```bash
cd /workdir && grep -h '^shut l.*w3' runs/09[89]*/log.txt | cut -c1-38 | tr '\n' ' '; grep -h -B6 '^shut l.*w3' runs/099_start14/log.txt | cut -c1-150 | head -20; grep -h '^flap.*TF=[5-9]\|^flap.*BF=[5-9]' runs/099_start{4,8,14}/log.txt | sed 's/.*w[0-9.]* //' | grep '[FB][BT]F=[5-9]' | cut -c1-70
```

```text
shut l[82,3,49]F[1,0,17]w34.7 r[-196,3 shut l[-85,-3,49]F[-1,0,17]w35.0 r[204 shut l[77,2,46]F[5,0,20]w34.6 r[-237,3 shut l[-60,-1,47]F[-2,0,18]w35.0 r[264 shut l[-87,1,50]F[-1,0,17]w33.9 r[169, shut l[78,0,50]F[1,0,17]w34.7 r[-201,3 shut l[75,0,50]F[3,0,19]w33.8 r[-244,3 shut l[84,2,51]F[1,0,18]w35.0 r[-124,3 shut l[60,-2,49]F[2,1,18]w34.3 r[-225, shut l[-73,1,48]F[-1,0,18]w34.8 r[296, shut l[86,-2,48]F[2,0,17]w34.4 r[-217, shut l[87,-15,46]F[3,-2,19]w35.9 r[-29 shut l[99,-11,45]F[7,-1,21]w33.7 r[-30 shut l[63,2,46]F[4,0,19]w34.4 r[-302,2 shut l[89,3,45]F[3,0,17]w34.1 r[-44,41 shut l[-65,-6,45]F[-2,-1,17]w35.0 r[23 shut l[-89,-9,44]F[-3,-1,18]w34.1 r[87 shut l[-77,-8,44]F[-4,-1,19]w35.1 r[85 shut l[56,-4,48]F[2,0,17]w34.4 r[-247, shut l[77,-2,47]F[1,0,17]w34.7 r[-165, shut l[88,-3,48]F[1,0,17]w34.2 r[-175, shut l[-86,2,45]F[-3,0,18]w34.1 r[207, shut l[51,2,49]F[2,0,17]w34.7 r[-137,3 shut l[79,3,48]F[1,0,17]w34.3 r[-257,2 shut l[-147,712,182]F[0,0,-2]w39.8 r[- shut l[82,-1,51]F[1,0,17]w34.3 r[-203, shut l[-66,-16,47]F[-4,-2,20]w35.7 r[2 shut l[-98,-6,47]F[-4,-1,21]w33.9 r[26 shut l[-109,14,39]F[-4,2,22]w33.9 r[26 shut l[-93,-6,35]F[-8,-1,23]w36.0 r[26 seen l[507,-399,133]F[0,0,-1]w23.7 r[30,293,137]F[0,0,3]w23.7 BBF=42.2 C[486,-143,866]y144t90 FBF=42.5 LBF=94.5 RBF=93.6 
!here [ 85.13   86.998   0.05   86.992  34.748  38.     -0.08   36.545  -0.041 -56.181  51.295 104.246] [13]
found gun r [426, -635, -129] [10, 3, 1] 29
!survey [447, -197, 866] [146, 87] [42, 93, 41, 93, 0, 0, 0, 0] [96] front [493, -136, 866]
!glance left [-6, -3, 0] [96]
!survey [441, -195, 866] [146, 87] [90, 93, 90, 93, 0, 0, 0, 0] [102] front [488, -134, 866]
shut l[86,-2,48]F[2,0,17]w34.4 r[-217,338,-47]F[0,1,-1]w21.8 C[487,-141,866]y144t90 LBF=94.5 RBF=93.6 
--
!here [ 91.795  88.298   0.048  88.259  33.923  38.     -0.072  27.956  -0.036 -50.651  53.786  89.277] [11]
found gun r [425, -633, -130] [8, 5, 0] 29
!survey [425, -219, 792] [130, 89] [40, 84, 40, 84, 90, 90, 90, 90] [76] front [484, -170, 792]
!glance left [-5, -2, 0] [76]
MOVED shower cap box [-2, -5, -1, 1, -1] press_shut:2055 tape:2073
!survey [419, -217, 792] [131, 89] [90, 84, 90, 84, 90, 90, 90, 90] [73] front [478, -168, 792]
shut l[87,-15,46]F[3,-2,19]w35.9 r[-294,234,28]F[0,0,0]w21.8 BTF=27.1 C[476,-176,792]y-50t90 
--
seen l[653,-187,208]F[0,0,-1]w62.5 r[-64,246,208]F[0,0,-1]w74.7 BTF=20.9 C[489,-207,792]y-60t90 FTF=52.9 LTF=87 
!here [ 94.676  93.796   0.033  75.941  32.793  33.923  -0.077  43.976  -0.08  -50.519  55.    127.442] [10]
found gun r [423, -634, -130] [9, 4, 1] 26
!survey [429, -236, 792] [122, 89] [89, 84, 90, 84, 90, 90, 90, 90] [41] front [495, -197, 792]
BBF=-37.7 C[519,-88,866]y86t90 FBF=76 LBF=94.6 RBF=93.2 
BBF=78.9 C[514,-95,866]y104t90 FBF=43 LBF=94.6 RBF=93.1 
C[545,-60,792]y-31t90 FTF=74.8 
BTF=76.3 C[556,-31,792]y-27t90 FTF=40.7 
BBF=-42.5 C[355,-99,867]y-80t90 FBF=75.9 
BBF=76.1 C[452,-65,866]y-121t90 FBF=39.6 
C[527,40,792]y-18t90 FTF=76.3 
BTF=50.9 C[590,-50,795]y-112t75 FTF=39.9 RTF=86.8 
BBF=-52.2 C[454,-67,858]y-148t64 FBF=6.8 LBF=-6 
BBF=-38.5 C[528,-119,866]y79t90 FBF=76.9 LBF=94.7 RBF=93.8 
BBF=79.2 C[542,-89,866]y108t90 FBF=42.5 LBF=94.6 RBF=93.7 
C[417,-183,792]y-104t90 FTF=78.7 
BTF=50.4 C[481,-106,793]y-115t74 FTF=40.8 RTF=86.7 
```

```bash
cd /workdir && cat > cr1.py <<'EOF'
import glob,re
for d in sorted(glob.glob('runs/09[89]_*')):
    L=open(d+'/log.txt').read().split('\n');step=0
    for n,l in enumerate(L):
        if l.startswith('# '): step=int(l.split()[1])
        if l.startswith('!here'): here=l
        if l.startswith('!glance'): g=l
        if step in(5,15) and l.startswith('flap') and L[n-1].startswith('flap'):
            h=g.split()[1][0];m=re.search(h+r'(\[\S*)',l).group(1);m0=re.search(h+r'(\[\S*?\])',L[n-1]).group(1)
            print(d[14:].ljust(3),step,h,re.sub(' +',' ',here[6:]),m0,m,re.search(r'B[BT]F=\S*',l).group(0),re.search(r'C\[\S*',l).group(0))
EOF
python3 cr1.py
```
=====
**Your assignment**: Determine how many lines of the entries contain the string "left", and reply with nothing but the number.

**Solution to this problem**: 2